Des missions qui nécessitent un investissement certain

« Au début, j’ai eu du mal à accepter d’être payée pour évangéliser », confie Aude Dufay, responsable de la pastorale des familles à Besançon (Doubs). Cette Laïque en mission ecclésiale (LME), mère de cinq enfants dont plusieurs en études supérieures, avait en effet besoin de « mettre du beurre dans les épinards » des revenus familiaux lorsqu’elle a répondu à l’appel de son archevêque.

Très vite, elle se rend compte que sa mission implique un certain investissement : suivi de formations, conférences, animation du site, des pages Facebook et Twitter… « Sans me préoccuper d’un « plan de carrière », j’ai alors compris que cette rémunération constituait la compensation d’un engagement en temps, et en conscience, pour assurer mes responsabilités de façon professionnelle ».

L’ÉGLISE N’HÉSITE PLUS À FAIRE APPEL À DES PROFESSIONNELS

– Des formateurs professionnels. Les évêques sont de plus en plus nombreux à assister à des formations, souvent dispensées par des professeurs d’université, en ressources humaines, en management ou encore en économie.
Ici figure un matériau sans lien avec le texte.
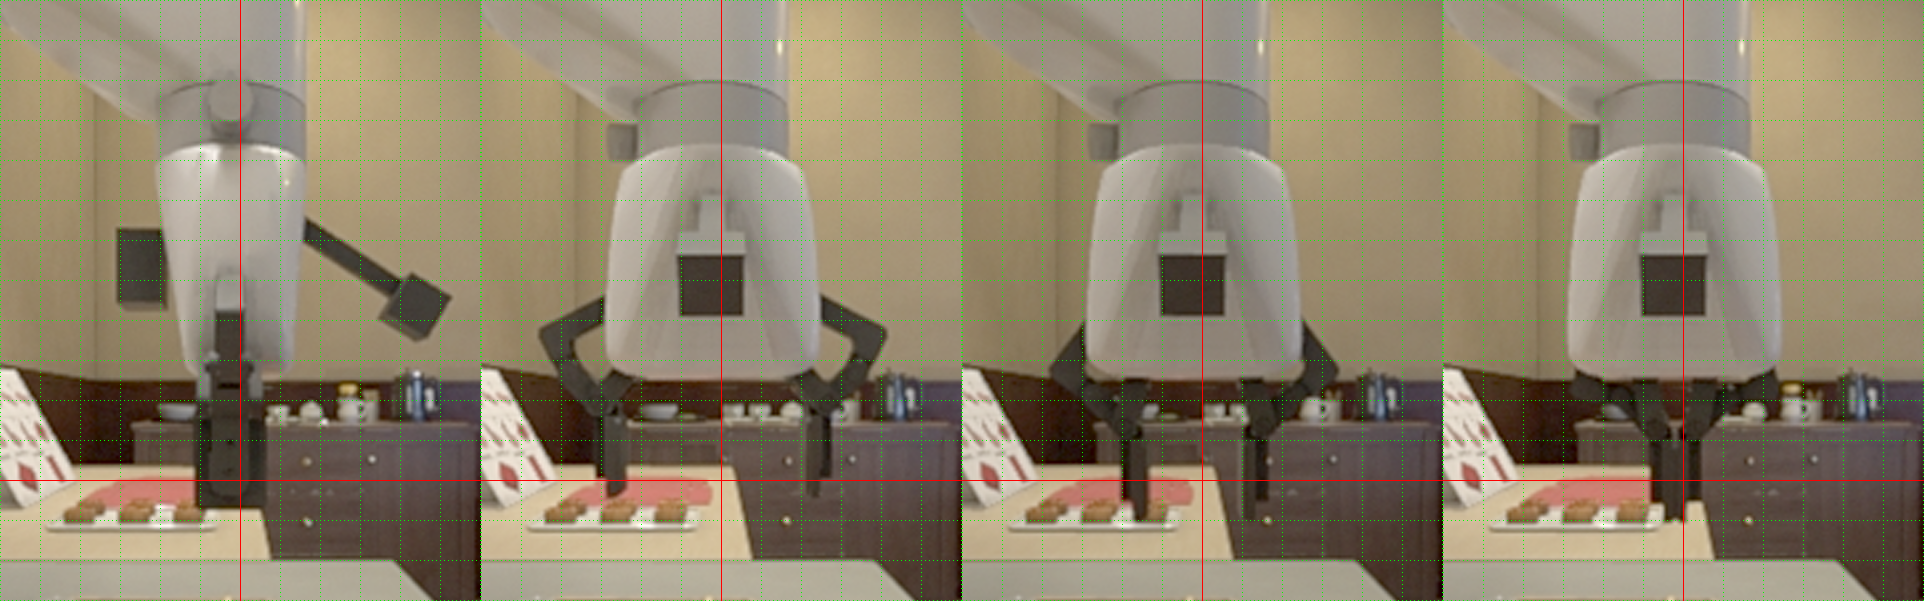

– Des cabinets spécialisés. À Lyon, après la révélation des affaires de pédophilie du P. Bernard Preynat, le diocèse a fait appel à une agence spécialisée dans la communication de crise. D’autres encore n’hésitent pas à requérir ponctuellement l’expertise ou l’aide d’un cabinet d’audit ou de conseil sur certains sujets.

– Un recrutementsélectif. Pour certains postes stratégiques, comme ceux des économes diocésains, l’Église fait généralement appel à d’anciens cadres dirigeants issus du monde de l’entreprise.